This claim elicited many responses in Britain in the final decades of the eighteenth century. The matter was taken up in debate clubs, and it provoked the publication of some significant pamphlets and philosophical works. Sampling the responses illuminates an important perspective on the consistency of patriotism with the ethical ideal of moral equality.

Two responses to Jenyns came from students of the great Scottish philosopher Francis Hutcheson. Both emphasized epistemic reasons supporting the virtues of patriotism. Drawing on Hutcheson’s insights on the providential design of the moral sentiments, Archibald Maclaine, a minister of the Church of Scotland in The Hague, advanced the prime importance of caring for our particular social attachments in light of our contextual knowledge. We are best equipped to care for our families, our friends, our communities, and our countries because we have unique insights into their character. A particular focus on the good of our familiars need not, however, be inconsistent with a commitment in principle to the good of strangers. Maclaine believed that God, in his providence, has arranged a potential for mutually beneficial human relationships at all levels of social interaction, including at the level of the nation.

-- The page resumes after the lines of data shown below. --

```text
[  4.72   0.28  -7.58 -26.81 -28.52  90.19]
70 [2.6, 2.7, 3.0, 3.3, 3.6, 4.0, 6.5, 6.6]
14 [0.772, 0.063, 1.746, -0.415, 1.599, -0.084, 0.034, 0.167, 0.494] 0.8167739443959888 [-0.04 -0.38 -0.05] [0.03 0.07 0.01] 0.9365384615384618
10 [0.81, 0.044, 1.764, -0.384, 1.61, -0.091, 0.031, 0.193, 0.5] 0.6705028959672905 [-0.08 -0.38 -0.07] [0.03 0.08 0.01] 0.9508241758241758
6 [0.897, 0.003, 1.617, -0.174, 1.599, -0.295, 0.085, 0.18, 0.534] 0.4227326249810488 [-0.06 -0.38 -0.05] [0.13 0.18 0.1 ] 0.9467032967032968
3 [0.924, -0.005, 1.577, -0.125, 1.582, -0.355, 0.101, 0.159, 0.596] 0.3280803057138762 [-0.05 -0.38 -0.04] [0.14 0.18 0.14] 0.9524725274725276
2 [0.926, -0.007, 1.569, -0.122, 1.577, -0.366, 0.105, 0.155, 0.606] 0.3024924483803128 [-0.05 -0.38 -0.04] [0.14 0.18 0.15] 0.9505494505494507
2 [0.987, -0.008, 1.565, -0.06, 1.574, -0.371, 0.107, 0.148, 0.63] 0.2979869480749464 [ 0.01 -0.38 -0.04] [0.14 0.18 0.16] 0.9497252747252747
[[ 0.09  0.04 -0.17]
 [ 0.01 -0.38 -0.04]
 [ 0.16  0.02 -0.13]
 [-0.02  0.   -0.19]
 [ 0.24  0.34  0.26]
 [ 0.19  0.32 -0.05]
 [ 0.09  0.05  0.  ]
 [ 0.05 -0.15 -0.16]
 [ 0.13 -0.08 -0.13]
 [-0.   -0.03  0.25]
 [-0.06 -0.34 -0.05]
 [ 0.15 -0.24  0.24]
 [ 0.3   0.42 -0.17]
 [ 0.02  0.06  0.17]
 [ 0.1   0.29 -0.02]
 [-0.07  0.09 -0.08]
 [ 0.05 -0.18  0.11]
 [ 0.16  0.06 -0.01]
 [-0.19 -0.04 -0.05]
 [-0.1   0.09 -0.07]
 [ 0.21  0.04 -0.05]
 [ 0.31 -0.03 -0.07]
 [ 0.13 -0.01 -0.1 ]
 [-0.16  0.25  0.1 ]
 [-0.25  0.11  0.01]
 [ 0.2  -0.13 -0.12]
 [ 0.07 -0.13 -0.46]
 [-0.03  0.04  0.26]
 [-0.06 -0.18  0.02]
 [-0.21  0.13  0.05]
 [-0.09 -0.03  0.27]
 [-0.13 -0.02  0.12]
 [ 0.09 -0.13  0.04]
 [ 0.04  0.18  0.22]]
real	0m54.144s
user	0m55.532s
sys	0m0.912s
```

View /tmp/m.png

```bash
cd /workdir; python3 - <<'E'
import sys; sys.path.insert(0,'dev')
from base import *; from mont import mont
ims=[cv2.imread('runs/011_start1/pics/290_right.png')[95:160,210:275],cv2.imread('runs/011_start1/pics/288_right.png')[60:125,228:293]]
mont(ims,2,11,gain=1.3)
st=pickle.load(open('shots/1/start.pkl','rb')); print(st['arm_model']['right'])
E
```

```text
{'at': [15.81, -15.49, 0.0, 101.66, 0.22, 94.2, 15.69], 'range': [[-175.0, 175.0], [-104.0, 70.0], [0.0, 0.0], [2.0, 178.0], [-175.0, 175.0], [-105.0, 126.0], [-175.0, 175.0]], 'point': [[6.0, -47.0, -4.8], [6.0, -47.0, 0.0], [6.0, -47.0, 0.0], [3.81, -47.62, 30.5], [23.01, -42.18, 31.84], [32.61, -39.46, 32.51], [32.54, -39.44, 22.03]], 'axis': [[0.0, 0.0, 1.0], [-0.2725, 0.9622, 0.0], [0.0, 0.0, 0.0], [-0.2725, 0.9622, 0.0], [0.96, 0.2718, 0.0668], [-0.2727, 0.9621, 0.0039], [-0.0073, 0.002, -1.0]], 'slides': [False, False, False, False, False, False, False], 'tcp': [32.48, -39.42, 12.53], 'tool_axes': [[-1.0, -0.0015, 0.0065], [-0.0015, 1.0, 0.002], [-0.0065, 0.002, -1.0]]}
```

This last proposition is broadly attested to by social science, at least according to the insights of another student of Hutcheson, Adam Smith. In The Wealth of Nations2 Smith deployed the tools of political economy to demonstrate the mutual entailment of the good of our country with the prosperity of our international neighbors and the good of humankind more broadly. In the 1790 edition of his work The Theory of Moral Sentiments,3 [TMS] Smith brought insights from his political economy to bear explicitly on the issue of patriotism, tapping into the discourse sparked by Jenyns fourteen years earlier. Smith rearticulated arguments from Hutcheson and Maclaine about the virtues of particularity given our epistemic limitations, and he complemented those arguments with comments on the mutually beneficial nature of international trade.

Maclaine and Smith understood that many proposals framed as serving the common good of the nation do no such thing. Many ostensibly patriotic proposals are at best misguided and at worst screens for the advancement of factional interest. This fact does not, however, detract from the virtue of true patriotism. It just shows that not all that self-advertises as patriotism is properly patriotic.

Patriotic Sentiments

In his book Patriotism, Morality, and Peace,4 Stephen Nathanson distinguished four central aspects of patriotic sentiments: “(1) special affection for one’s own country; (2) a sense of personal identification with the country; (3) special concern for the well-being of the country; (4) willingness to sacrifice to promote the country’s good” (pp. 34-35). Such sentiments are natural and widespread in the modern world. Some believe they morally require correction.

For Jenyns, our tendency to prioritize the interests of our country ought to give way to a cosmopolitan ethic, which he framed as consistent with the Christian imperative to universal benevolence. We should view ourselves as citizens of a common city of humankind. We should no more prefer the welfare of our own local neighborhood to the welfare of the city of humanity than a man should prefer the good of his hand to the good of his whole person. Thus, the sin of patriotism ultimately reduces to the sin of pride: to prioritize one’s own country is predicated on the mistaken belief that we are in fact of greater moral significance than our neighbors.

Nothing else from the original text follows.